Vor wenigen Tagen haben Beamte der besonderen Verkehrsüberwachung des Autobahn- und Verkehrspolizeireviers Grimmen auf der Landesstraße 30 zwischen Bartmannshagen und Grimmen in den Abendstunden einen Pkw Audi festgestellt, der sie zunächst überholte. Das zivile Dienstfahrzeug, also der Videowagen, war für den Fahrzeugführer nicht als Funkstreifenwagen zu erkennen. Nach dem Überholvorgang beschleunigte er sein Fahrzeug stark, so dass die Videoaufzeichnung gestartet wurde.

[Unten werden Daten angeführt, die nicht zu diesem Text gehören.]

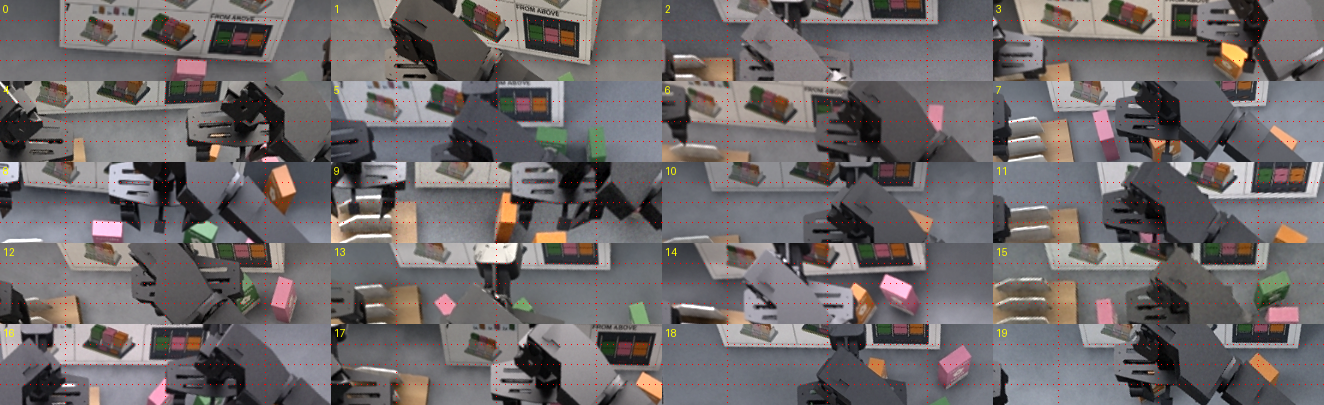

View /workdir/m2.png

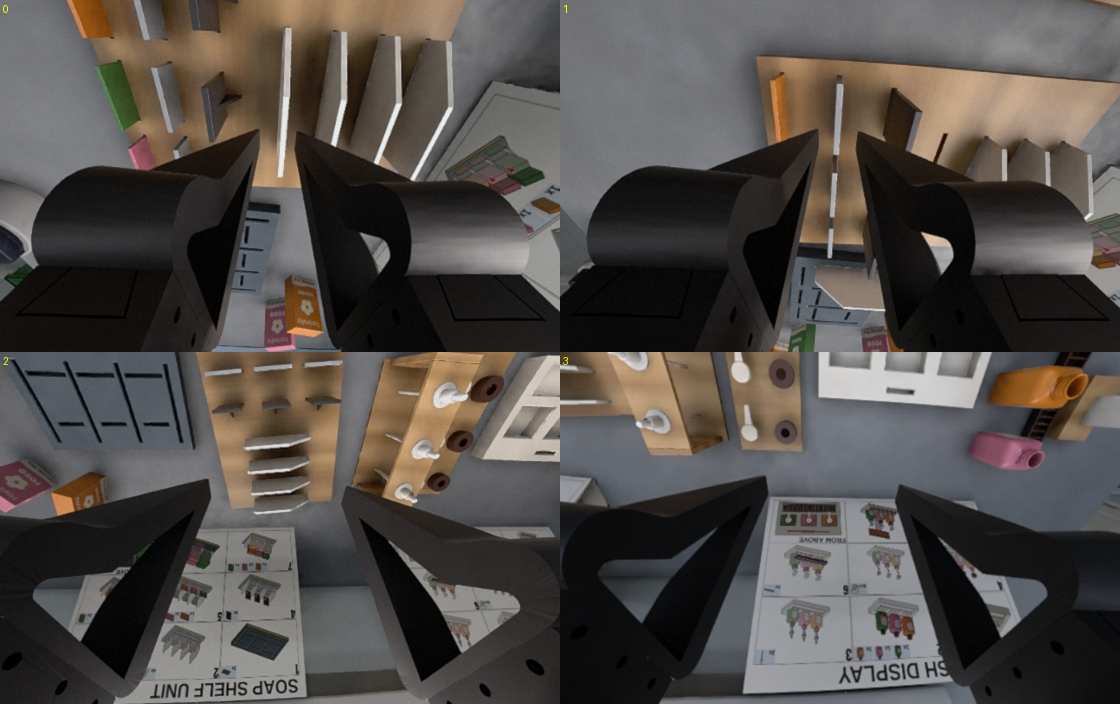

Auf einer sich anschließenden Strecke, die laut Verkehrszeichen eine Höchstgeschwindigkeit von 70 km/h zulässt, fuhr er dann mit durchschnittlich 145 km/h vor den Beamten. Die Fahrt wurde dokumentiert, der Fahrer im Anschluss in Grimmen einer Kontrolle unterzogen.
Hierbei stellte sich heraus, dass sich der 19-jährige deutsche Fahrer aus dem Landkreis Vorpommern-Rügen sogar noch in seiner Probezeit befindet. Da die zulässige Höchstgeschwindigkeit um weit mehr als fünfzig Prozent überschritten wurde, ist von einer vorsätzlichen Begehungsweise der Ordnungswidrigkeit auszugehen.
Dementsprechend sieht der bundeseinheitliche Tatbestandskatalog ein Bußgeld von 1400 Euro, drei Monaten Fahrverbot und zwei Punkten im Fahreignungsregister in Flensburg vor.
Da er seine Probezeit noch nicht beendet hat, wird der 19-Jährige jedoch außerdem mit weiteren Maßnahmen durch die zuständige Fahrerlaubnisbehörde rechnen müssen.